Q.接骨院の先生がつくっていると聞いて驚きました?

【塩田】 まず、骨のあるチーズという名前のインパクトが残りました。接骨院の先生がつくっているチーズと聞いて「なるほど!だから骨なのかと!」と、アイデンティティも強く感じました。変に飾っていなく、無骨な雰囲気もよかったです。味で勝負されているんだなと。あと、僕も職業柄か腰痛持ちでして…。多方向からシンパシーを感じましたね(笑)

【百井】 骨の専門家が、骨のある姿勢でつくることを表現したくて、このネーミングにしました。お酒屋さんで腰痛の方はけっこういらっしゃいますよね。ぜひ、ももい接骨院にも来ていただきたいです。骨のある施術を行いたいと思います。

Q.日本酒とのマリアージュはおすすめですか?

【百井】 そう、日本酒とも合うって本当ですか?とても意外だったのですが。

【塩田】 日本酒との相性は非常にいいので、おすすめしたいです。お、これは!と、驚いたのはフレッシュな「生酒」タイプのもの。フルーティで穏やかな日本酒です。王道の日本酒だと、香りは強くないけど酸はしっかり入っている、いわゆる“キレ”のいいタイプのもの。骨のあるチーズのプレーンはもちろん、胡椒・山椒との相性もいいですね。熟成酒や温度帯を変えた日本酒と合わせても、さらに可能性が広がると思います。

【百井】若干の甘味がありつつ、すっきりした日本酒がよさそうですね。酸というのは酸味のことですか?

【塩田】 いえ、日本酒には「酸度」という数値があって、いわば日本酒の旨味成分のことです。当店のプライスカードに1、1.5、2、2.5…などと記載してあるのですが、数字が大きくなるほど甘味、苦味、渋み、旨味、などの味の構成要素が多いということですね。骨のあるチーズには、1.5〜2の間のものが合うと思います。

【百井】 日本酒は、季節によっても愉しみ方は変わってきますか?

【塩田】 そうですね。

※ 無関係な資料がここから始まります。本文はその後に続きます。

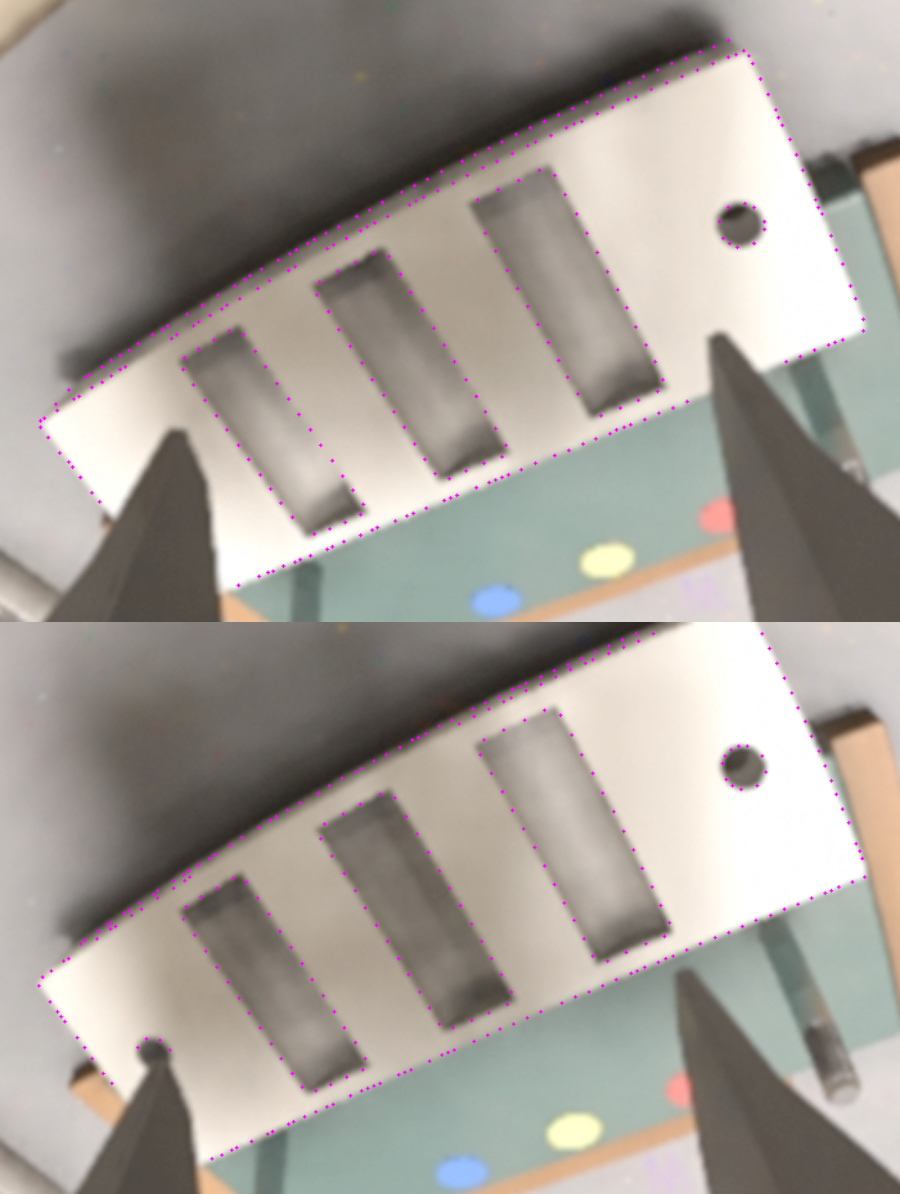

例えば、日本酒は冬の時期から「新酒」のシーズンに入っていくんですよ。“あらばしり”、“しぼりたて”と合わせるのは、季節の愉しみ方のひとつですね。もちろん熱燗と合わせても、旨味の強い骨のあるチーズをアテにぐびぐびいけます。夏はキリッと冷やした冷酒が最高です。日本酒というのは、お酒のなかでも温度帯を変えて味わえる稀有な存在なんですよ。0度に近い低温から、熱々の60度くらいまで温度を変えて愉しめるお酒は日本酒くらいしかないと思います。温度によって表情が変わるんですね。まだまだ未知のマリアージュがありそうです。逆に、スモークチーズは季節によって製法を変えたりしますか?

【百井】 変えますね。季節に合わせてチップから調合します。冬より夏のほうが燻製時間が長いんです。外気温が高いため、燻製機の温度を上げることができないんですね。なので、低めの温度でじっくり時間をかけて燻製香を吸収させます。ただ酸味も出やすいため、チップの配合量など微妙なさじ加減で調整します。大手メーカーのスモークチーズは「いつでも同じ味わい」がミッションだと思いますが、骨のあるチーズは「季節ごとに最高な味」を目指して、アプローチします。どこかお酒の世界観と通じるところがあると思いますね。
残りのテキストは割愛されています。